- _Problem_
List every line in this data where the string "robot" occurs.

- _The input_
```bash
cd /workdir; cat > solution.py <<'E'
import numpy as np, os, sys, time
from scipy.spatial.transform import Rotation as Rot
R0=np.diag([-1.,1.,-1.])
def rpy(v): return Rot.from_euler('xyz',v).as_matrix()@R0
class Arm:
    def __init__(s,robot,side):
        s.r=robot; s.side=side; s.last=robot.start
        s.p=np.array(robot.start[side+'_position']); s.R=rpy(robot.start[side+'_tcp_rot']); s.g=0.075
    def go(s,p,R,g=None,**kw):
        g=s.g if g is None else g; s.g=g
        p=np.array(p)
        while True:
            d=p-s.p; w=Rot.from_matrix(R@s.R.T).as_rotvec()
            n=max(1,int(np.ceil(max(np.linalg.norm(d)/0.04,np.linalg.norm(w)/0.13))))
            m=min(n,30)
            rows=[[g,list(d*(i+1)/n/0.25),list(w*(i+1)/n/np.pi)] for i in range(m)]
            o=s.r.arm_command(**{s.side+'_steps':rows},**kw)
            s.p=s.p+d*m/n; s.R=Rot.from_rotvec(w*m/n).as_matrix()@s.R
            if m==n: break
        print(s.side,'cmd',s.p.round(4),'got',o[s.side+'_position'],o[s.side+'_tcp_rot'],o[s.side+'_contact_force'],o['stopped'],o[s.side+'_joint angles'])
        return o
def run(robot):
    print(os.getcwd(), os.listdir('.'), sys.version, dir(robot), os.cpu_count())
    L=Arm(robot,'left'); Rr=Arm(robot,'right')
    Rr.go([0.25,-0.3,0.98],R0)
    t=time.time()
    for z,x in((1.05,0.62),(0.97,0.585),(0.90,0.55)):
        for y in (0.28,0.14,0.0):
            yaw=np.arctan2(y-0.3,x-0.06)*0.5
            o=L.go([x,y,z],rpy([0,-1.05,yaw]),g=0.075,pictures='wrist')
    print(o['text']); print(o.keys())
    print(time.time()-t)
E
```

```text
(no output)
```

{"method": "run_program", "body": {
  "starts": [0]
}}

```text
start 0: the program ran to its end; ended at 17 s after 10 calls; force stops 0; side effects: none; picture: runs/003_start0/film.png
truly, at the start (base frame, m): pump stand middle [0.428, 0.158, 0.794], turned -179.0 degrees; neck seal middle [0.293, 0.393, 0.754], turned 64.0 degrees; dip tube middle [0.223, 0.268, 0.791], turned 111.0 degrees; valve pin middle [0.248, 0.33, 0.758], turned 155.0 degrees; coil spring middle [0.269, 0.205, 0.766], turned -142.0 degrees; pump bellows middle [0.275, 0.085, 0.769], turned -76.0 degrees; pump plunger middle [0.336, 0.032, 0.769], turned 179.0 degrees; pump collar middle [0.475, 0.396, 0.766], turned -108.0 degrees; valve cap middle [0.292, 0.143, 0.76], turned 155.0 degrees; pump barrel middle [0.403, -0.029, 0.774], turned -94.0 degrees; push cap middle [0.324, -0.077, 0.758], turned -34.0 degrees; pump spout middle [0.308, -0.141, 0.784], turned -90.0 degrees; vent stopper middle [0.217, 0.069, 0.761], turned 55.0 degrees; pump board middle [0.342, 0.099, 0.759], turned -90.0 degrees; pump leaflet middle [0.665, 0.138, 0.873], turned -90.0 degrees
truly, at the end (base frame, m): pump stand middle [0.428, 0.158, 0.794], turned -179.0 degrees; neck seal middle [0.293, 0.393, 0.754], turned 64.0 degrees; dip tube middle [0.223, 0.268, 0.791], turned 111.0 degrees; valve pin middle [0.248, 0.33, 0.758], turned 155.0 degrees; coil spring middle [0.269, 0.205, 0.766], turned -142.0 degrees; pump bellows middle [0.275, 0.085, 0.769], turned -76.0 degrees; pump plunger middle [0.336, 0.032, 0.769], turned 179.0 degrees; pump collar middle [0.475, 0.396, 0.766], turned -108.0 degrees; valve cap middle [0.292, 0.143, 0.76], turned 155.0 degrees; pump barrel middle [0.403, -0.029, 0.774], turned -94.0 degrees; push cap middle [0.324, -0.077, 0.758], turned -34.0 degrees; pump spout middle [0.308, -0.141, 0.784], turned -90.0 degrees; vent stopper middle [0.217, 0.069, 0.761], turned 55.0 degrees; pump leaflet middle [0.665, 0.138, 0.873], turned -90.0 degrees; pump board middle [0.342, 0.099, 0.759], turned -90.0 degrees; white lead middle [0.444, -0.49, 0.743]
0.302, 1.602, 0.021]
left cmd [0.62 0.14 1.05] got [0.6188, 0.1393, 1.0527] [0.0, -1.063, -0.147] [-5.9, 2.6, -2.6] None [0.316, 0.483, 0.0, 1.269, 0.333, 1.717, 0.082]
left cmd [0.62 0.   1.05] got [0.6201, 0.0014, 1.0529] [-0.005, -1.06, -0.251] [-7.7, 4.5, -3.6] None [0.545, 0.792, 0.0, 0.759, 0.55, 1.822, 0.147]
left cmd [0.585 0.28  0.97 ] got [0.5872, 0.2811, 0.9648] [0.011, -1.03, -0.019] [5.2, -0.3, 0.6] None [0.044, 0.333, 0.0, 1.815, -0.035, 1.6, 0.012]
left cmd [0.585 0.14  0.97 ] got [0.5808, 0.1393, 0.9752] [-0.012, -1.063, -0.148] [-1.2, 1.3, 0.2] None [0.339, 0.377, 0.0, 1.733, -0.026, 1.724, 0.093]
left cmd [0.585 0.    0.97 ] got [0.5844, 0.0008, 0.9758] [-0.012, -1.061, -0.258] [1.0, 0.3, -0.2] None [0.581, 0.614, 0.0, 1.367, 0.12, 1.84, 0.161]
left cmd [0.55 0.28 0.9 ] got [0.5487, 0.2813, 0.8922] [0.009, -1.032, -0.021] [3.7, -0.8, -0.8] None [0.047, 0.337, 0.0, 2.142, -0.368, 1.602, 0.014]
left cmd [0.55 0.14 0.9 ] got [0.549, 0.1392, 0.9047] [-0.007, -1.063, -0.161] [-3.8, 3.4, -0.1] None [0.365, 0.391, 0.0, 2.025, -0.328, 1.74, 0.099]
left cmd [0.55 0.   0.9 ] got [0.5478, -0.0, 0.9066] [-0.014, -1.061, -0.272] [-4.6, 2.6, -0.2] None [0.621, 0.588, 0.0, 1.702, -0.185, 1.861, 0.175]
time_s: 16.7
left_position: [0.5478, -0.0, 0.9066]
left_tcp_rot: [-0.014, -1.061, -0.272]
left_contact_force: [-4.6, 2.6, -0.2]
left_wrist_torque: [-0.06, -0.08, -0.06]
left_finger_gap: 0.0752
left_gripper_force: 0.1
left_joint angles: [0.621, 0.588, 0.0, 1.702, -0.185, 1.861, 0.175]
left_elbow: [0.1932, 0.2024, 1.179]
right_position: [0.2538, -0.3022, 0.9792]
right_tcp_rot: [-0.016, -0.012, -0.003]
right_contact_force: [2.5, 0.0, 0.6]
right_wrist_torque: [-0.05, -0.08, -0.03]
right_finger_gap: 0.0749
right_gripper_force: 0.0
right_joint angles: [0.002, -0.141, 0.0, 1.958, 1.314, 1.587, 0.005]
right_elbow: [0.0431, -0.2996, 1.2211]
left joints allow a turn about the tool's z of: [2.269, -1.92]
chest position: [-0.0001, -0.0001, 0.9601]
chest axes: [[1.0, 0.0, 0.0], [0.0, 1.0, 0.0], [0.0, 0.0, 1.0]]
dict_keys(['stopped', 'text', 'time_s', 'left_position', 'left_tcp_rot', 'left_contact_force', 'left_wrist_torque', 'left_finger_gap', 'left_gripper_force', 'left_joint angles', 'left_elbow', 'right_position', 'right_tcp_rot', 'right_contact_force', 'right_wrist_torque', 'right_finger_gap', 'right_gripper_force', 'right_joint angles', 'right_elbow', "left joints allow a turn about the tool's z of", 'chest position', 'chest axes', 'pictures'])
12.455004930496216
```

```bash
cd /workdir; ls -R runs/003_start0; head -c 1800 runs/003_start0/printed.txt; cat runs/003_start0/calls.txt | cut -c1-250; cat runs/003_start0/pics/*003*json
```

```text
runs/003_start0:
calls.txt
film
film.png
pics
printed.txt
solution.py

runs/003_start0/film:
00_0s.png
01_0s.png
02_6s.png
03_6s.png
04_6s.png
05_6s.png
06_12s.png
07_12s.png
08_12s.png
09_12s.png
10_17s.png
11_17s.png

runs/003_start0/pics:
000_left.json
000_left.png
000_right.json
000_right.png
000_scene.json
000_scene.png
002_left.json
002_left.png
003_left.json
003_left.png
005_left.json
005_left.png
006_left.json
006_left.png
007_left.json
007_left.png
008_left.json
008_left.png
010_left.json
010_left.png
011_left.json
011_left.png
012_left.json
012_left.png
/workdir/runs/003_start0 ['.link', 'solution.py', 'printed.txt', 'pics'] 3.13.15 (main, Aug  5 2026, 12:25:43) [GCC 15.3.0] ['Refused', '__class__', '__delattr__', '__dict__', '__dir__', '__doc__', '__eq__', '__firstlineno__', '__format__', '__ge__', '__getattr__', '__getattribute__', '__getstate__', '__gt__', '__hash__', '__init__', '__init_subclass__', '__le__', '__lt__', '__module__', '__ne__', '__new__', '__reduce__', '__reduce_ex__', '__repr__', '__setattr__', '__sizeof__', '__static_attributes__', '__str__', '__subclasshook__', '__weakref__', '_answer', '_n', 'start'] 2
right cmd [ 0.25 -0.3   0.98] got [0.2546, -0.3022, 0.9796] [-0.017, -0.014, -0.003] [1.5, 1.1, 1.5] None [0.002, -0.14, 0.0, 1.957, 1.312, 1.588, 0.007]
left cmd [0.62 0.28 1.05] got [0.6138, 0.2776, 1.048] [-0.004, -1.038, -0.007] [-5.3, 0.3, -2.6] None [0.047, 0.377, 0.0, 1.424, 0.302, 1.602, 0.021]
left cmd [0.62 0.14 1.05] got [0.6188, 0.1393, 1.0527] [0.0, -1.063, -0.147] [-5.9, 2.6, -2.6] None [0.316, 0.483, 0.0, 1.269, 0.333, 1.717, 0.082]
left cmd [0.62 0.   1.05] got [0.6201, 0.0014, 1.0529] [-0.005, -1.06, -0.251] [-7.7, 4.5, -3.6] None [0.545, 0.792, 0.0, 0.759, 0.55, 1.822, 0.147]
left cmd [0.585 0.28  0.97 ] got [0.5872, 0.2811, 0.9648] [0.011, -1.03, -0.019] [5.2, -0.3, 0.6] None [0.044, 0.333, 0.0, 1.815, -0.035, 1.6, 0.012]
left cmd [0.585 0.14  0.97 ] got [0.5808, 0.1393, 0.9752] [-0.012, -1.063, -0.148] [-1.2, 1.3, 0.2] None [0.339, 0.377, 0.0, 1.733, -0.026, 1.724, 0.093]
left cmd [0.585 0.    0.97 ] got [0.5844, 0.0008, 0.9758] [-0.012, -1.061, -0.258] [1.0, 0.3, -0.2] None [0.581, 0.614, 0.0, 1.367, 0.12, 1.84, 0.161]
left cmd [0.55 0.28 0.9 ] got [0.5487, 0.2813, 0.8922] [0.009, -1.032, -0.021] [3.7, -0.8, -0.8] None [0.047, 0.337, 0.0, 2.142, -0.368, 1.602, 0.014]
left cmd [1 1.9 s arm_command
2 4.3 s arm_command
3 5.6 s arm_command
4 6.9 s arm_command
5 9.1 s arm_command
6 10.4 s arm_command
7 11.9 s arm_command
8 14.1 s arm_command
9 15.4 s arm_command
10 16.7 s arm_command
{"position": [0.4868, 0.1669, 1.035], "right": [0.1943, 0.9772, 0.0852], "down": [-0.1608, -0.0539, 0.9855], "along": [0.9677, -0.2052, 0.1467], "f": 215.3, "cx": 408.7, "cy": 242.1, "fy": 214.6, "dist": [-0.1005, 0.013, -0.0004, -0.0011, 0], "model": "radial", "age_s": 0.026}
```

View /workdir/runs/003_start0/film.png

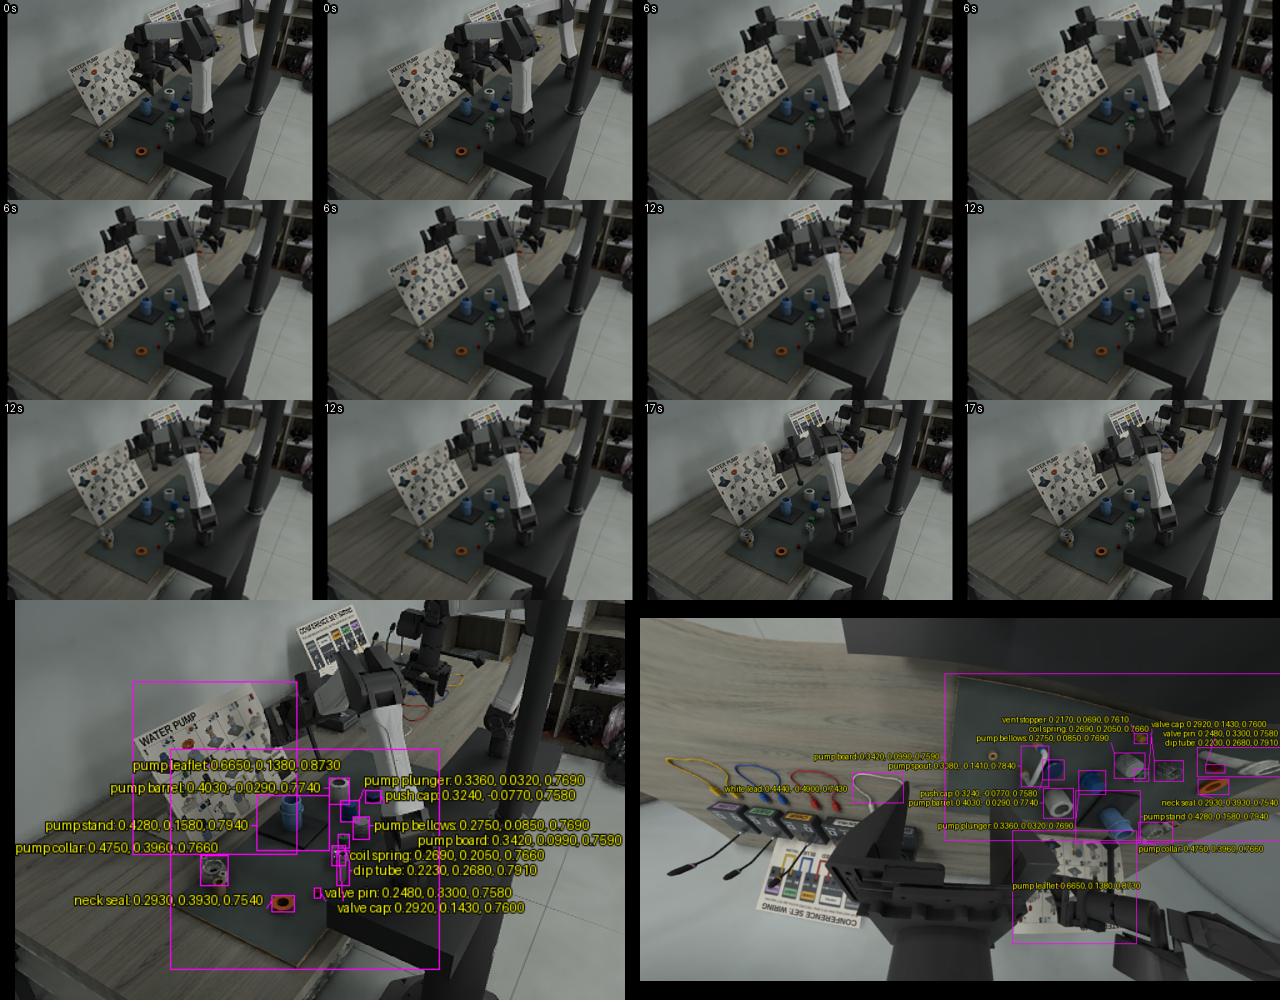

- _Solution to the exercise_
    def __init__(s,robot,side):
        s.r=robot; s.side=side; s.last=robot.start
        s.p=np.array(robot.start[side+'_position']); s.R=rpy(robot.start[side+'_tcp_rot']); s.g=0.075
def run(robot):
    print(os.getcwd(), os.listdir('.'), sys.version, dir(robot), os.cpu_count())
    L=Arm(robot,'left'); Rr=Arm(robot,'right')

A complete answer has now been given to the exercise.